Oddo BHF believes that growth was still remarkable in the 2nd quarter at nearly 13%, but EBIT margin was still down by nearly 200 bp over the 1st half.

Group sales came to ME 7,504 and EBIT to ME 3,148 in the 1st half, compared with Oddo BHF's estimate of ME 7,383 and ME 3,067 (a positive variance of almost 3%) and the FactSet pre-publication consensus of ME 7,488 and ME 3,189 (the EBIT variance is slightly negative).

Bags are driving growth, but more mass-market products are visibly slowing down, with Asia returning to growth of just 5% in Q2. Sequentially, cc growth is weakening due to Asia Pacific, which slowed significantly from +13.9% in Q1 to +5.5% in Q2, but the other geographies are showing a more favorable picture' indicates Oddo BHF.

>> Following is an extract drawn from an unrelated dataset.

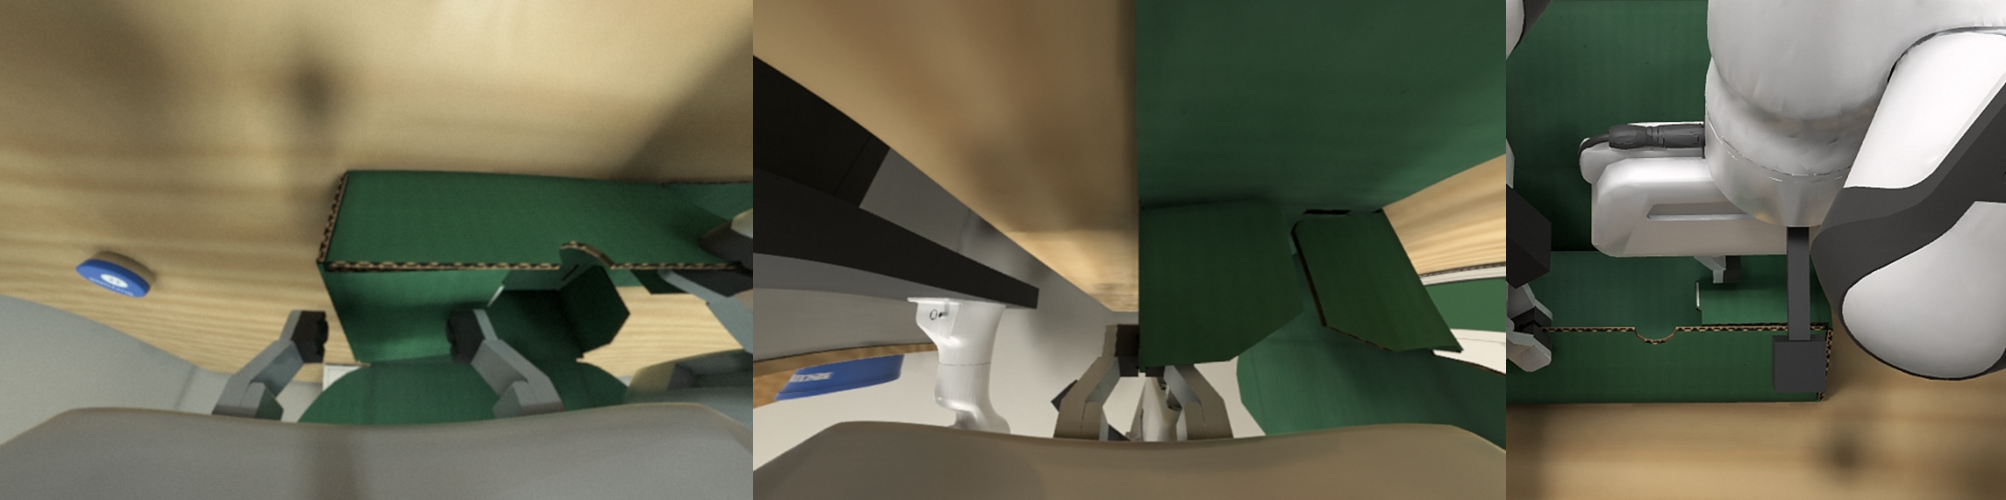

The Americas region accelerated to +13.3% after +11.8% in Q1, as did Europe and France (France at +15.1% after +14.3% in Q1, Europe at 20.5% after 14.6% in Q1), while Japan continued its momentum at 19.5% after 25.2% in Q1'.

In terms of divisions, Leather Goods continued to post particularly strong growth in Q2 at 17.9% after 20.3% in Q1, but there was a more visible slowdown in Silks and Textiles (-5.6% after +7.9% in Q1) and Watches (-4.9% after +4.3% in Q1). Ready-to-wear Shoes and Accessories came out at +15.1% after +15.9% in Q1, despite the slowdown observed in Accessories", adds the analyst.

The Group is keeping its annual growth target for leather goods unchanged at c.+15%/+16%, which suggests a slowdown in Group growth for the 2nd half compared with the 1st half.

'These factors confirm our view that margins should continue to decline y/y in the 2nd half. For the year as a whole, we now expect organic sales growth of 13.1% versus 12.4% previously (2nd half at 11.2%) and an EBIT margin of 40.2%, reflecting a 2nd half at 38.4% versus 40.2% in H2 2023. For 2025, growth is raised slightly to 10.5% (previous 10%) to reflect a price increase that could exceed 3%, with the margin expected to remain unchanged at 40.3%'

Oddo BHF confirms its Neutral opinion and price target of E2,195. We remain slightly less optimistic than the consensus for the future. We believe that the 1st half results are beginning to reveal that part of the Group's business is very sensitive to the cycle, and that its margin cannot be maintained well above 40% in this context'.